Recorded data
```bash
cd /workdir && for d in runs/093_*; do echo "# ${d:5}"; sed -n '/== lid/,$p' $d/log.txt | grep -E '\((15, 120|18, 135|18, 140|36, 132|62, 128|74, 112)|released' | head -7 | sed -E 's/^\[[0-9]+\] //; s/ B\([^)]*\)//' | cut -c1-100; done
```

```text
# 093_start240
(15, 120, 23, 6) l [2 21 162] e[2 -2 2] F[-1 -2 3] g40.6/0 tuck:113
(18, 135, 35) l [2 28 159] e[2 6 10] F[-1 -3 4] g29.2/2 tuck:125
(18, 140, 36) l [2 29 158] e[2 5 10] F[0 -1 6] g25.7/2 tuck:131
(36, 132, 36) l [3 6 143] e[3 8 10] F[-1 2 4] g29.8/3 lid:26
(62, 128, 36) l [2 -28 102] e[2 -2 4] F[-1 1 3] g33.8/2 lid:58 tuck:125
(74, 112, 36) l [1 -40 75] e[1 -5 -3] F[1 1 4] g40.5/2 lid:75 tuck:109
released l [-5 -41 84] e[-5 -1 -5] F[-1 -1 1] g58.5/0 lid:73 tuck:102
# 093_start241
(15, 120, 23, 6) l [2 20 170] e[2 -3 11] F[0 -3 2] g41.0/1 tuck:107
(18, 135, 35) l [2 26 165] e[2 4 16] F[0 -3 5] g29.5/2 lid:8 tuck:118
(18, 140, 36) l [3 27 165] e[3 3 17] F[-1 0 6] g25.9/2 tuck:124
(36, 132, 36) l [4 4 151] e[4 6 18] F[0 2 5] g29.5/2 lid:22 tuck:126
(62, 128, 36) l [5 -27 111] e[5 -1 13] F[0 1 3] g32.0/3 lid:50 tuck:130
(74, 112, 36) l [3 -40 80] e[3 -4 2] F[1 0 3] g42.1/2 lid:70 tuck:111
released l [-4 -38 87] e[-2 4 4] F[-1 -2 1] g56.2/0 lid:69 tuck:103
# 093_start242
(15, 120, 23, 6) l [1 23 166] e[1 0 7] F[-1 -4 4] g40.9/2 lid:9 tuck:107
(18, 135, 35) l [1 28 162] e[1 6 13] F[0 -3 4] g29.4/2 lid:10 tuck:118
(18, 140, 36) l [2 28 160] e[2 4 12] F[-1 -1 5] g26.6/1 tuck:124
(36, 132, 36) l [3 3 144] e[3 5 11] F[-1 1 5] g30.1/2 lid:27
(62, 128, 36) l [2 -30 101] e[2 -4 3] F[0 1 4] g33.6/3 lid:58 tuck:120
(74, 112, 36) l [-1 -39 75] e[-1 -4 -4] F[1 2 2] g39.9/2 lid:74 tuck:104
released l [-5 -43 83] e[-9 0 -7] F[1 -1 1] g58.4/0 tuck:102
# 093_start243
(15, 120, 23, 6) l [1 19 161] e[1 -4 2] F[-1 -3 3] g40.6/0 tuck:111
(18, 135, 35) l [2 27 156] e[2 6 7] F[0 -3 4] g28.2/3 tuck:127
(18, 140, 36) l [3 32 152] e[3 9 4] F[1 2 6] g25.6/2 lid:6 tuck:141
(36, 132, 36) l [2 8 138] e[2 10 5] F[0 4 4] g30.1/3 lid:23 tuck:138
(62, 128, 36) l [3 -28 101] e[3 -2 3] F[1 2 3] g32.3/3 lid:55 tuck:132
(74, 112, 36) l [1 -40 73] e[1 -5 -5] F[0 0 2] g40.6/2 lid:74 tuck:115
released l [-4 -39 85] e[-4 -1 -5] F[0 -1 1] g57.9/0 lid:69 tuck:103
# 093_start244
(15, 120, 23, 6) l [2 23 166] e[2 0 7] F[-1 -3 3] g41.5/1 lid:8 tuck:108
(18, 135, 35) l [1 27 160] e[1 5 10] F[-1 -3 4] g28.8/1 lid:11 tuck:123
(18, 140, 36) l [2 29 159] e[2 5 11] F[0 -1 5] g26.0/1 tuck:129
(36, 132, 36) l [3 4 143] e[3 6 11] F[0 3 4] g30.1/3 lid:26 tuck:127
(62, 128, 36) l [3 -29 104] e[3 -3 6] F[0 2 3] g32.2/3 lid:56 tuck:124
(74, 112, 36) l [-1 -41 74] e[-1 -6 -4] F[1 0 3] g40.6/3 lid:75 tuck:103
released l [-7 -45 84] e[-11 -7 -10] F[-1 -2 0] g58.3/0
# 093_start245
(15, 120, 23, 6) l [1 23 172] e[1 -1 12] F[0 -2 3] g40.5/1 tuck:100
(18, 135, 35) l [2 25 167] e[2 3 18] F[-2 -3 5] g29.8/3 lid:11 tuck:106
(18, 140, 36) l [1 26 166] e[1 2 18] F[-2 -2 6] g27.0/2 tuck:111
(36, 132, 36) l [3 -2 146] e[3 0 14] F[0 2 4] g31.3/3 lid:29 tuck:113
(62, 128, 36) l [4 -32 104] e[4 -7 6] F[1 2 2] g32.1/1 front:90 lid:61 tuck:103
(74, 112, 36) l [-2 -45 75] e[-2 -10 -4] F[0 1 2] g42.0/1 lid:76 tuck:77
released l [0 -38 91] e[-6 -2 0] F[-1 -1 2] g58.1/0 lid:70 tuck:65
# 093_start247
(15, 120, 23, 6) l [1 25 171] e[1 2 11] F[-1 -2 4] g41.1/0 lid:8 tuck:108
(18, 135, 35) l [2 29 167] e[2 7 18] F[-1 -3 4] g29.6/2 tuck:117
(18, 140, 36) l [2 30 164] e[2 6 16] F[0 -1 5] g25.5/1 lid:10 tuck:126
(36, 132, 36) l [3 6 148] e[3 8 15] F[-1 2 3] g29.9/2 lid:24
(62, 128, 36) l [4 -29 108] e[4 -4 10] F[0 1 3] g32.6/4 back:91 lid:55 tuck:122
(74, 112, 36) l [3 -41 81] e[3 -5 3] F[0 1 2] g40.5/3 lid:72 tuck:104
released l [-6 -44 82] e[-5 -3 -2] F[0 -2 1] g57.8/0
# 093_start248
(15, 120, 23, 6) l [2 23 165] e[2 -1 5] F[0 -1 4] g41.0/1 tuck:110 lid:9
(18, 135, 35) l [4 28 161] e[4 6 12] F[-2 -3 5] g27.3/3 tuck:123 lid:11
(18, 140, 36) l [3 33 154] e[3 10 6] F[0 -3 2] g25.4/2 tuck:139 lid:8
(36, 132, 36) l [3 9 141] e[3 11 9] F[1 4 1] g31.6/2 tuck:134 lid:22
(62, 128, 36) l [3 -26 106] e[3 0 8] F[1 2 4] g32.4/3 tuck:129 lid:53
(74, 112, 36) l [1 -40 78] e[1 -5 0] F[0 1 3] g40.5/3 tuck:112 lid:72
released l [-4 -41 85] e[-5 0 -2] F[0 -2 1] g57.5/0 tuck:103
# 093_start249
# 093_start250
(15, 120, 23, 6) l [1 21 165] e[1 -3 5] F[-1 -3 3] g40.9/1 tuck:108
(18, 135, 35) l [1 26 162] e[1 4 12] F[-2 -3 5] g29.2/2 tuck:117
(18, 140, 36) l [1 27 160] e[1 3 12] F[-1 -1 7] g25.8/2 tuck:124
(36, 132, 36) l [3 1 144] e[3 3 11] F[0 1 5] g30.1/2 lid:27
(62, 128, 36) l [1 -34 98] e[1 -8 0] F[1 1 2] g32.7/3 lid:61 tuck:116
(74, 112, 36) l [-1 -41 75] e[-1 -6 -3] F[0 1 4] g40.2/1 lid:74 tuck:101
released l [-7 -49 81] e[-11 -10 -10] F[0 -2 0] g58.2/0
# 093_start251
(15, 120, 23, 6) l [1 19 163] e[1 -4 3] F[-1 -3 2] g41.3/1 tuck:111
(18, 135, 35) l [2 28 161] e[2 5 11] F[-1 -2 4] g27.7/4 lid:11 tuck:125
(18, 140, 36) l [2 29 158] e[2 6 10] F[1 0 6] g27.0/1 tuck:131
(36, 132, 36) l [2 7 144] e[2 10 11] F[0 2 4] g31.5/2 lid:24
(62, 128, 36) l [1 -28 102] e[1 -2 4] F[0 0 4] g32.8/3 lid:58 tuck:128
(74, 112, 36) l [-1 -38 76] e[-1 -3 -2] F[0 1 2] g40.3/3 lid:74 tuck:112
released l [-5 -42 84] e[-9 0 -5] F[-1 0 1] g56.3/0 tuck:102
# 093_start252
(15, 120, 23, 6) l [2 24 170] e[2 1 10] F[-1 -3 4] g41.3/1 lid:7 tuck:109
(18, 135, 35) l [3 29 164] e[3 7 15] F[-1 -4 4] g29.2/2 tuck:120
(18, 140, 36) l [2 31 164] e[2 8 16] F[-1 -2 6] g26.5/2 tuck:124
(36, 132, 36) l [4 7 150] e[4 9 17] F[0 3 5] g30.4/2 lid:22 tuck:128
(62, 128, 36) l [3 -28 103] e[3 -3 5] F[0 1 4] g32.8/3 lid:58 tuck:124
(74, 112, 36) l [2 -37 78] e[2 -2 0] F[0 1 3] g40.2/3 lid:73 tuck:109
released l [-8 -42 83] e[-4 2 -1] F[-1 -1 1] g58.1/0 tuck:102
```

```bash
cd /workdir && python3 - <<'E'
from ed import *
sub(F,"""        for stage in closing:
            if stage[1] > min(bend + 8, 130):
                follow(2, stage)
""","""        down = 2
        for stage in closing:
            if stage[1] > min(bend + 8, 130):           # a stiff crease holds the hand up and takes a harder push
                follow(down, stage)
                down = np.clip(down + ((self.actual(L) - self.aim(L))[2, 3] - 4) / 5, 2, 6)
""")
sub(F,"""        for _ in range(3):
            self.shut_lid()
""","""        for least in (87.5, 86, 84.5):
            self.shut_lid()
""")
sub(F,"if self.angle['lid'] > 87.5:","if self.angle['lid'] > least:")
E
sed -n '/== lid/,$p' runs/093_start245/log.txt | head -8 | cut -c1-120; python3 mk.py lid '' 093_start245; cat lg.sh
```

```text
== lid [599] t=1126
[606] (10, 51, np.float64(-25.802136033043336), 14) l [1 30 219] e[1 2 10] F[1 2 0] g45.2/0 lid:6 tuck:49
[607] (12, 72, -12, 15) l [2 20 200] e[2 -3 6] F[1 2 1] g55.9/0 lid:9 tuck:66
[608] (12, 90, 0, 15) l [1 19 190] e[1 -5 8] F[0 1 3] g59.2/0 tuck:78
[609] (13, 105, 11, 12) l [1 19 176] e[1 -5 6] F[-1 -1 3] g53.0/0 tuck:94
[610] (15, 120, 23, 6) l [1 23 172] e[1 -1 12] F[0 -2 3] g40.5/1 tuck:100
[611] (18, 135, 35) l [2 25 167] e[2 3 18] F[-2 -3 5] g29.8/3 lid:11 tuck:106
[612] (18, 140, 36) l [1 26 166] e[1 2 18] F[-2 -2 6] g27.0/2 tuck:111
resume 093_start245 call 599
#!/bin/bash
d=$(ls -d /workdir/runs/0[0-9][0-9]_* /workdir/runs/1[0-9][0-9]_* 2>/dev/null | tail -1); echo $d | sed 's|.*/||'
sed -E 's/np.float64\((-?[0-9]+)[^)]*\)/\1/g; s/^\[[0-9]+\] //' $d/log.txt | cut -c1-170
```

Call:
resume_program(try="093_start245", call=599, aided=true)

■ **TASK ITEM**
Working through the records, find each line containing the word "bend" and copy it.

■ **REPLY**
            if stage[1] > min(bend + 8, 130):
            if stage[1] > min(bend + 8, 130):           # a stiff crease holds the hand up and takes a harder push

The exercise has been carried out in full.